Praia da Ilha Moni & # 8211 Faça um passeio de barco de oito minutos até a Ilha Moni para conhecer esta praia única. Águas límpidas e bela natureza fazem esta praia valer a pena. Se você gosta de caminhadas, suba uma montanha e veja dois barracões de pedra usados ​​pelos alemães na Segunda Guerra Mundial.
Mosteiro de Agios Nektarios & # 8211 6 km do centro da cidade de Aegina. Fundada pelo bispo de Pentápolis Nektarios entre 1904 e 1910. A igreja tem duas torres sineiras altas e uma série de quatro janelas. Quatorze freiras vivem no mosteiro.
Aldeia de Paleochora & # 8211 Paleochora significa “cidade velha” em grego. A aldeia tem laços com o Império Bizantino. A vila foi abandonada na década de 1820, portanto, a visita o levará de volta no tempo e permitirá que você veja como seria uma vila bizantina.
Praia Maratona & # 8211 5 km a sudeste da cidade de Aegina. Uma praia isolada onde você pode evitar as multidões. Parcialmente organizado e familiar.
Templo de Apolo & # 8211 O Templo de Apolo também é conhecido como Kolona, ​​que significa coluna. Remonta ao século 6. Localizado ao norte da cidade de Aegina, em uma pequena colina com vista para o porto.

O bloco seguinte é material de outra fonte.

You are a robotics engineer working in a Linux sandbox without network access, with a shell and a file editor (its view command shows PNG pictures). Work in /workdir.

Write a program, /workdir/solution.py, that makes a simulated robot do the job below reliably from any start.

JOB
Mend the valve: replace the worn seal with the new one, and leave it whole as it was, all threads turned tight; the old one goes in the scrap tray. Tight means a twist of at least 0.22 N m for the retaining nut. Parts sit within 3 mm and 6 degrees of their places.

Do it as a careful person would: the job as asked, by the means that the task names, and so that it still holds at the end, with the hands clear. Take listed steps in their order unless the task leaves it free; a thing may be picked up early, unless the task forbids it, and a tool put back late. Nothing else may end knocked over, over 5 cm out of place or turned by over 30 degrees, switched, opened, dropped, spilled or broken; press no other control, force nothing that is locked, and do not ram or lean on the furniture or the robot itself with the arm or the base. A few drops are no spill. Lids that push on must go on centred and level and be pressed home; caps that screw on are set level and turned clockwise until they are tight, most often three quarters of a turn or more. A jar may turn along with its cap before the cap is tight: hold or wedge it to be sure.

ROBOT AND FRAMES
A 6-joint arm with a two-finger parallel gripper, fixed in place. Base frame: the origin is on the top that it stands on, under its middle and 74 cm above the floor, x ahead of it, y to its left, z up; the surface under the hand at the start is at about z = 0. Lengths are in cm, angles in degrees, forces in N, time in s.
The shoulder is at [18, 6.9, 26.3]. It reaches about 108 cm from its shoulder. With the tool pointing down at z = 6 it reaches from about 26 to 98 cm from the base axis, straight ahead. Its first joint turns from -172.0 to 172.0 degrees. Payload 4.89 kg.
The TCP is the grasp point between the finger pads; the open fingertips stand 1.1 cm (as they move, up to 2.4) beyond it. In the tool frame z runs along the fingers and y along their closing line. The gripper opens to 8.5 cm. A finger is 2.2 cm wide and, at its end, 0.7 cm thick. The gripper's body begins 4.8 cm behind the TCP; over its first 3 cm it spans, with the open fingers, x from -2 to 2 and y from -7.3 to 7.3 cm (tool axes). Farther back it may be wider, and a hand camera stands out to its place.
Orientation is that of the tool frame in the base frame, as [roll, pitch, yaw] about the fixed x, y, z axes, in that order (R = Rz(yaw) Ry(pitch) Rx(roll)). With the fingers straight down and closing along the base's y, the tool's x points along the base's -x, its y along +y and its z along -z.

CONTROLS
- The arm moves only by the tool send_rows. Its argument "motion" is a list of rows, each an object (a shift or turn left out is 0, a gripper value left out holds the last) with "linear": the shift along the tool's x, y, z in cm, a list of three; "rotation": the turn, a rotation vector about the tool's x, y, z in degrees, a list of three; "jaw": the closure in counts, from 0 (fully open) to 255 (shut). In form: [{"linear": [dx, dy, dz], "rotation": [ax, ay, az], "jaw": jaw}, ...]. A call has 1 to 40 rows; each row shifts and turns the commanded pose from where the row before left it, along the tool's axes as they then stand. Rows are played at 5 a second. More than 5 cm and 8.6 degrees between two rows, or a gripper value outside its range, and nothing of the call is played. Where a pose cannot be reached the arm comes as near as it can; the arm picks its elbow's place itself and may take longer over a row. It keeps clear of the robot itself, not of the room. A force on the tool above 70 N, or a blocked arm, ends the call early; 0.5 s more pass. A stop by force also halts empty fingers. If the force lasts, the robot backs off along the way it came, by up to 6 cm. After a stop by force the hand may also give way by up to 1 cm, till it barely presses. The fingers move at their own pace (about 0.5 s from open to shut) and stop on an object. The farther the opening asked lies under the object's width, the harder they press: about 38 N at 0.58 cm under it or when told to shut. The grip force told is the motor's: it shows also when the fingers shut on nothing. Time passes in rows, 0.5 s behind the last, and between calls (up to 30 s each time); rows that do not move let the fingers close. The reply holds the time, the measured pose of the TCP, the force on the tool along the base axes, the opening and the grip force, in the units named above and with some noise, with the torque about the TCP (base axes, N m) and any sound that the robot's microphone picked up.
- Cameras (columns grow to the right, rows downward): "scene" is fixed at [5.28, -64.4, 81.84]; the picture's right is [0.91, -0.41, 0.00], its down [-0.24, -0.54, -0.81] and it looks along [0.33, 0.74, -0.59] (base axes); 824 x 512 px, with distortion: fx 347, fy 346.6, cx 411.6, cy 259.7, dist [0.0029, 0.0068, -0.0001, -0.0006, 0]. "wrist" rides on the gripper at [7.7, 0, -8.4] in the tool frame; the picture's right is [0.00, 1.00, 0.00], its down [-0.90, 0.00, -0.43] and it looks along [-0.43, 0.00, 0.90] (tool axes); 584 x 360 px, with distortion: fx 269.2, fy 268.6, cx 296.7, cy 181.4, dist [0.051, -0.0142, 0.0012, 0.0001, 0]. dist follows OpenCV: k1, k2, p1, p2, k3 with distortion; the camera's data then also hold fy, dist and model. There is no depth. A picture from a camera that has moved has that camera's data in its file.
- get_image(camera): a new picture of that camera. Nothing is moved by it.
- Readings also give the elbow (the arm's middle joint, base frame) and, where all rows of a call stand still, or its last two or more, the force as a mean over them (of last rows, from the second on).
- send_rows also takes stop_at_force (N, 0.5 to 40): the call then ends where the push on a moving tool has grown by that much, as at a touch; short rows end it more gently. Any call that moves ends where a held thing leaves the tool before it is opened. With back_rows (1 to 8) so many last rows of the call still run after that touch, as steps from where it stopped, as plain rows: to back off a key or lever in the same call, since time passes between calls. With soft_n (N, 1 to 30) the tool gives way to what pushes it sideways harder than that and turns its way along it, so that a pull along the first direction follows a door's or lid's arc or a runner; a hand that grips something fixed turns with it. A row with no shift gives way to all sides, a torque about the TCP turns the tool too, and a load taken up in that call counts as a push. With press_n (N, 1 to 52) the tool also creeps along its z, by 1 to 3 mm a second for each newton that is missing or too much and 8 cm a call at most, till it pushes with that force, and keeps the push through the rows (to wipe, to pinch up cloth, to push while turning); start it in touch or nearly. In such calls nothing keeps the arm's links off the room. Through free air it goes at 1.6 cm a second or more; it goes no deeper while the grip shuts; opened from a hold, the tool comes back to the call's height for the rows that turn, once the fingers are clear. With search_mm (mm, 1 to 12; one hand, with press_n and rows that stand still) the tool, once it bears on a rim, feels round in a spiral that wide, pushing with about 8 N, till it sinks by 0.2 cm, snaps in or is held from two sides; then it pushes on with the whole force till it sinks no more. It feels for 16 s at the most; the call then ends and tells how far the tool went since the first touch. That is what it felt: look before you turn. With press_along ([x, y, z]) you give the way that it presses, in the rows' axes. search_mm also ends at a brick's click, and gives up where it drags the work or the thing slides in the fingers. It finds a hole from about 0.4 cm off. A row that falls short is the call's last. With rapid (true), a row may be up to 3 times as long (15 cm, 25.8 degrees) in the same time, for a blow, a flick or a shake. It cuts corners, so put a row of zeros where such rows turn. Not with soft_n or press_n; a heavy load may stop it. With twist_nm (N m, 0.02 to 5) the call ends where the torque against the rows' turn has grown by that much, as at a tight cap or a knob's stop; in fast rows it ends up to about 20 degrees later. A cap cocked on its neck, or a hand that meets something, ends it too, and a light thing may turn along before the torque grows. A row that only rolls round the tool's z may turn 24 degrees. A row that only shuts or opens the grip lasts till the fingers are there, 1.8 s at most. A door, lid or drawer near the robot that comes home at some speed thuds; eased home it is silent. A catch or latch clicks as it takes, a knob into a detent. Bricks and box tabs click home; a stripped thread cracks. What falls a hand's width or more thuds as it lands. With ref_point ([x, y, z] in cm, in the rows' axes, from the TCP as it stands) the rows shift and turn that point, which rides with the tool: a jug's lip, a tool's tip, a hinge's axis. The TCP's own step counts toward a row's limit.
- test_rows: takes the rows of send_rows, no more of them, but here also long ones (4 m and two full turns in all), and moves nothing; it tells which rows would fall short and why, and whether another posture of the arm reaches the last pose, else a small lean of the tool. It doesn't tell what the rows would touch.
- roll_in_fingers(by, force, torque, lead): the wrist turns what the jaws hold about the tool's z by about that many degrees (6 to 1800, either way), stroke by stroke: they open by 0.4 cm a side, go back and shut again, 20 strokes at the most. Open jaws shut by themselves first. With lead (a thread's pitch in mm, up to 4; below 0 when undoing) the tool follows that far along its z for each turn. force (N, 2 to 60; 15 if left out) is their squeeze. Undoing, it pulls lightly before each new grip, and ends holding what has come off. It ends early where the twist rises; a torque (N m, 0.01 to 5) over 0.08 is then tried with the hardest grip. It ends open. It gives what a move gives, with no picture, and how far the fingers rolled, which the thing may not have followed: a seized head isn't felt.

Panagitsa & # 8211 Uma grande igreja com uma cúpula redonda. Esta igreja é considerada a santa protetora dos marinheiros. Localizado no porto da cidade de Egina.
Hospital da Vida Selvagem & # 8211 Imperdível para qualquer amante dos animais. Este é um centro de reabilitação para animais selvagens. Localizado perto de Pahia Rahi Village.
Praia Perdika & # 8211 Localizado a 10 km a sudeste da cidade de Aegina. Praia parcialmente organizada com equipamentos turísticos. Uma série de tabernas de peixe alinham-se na praia.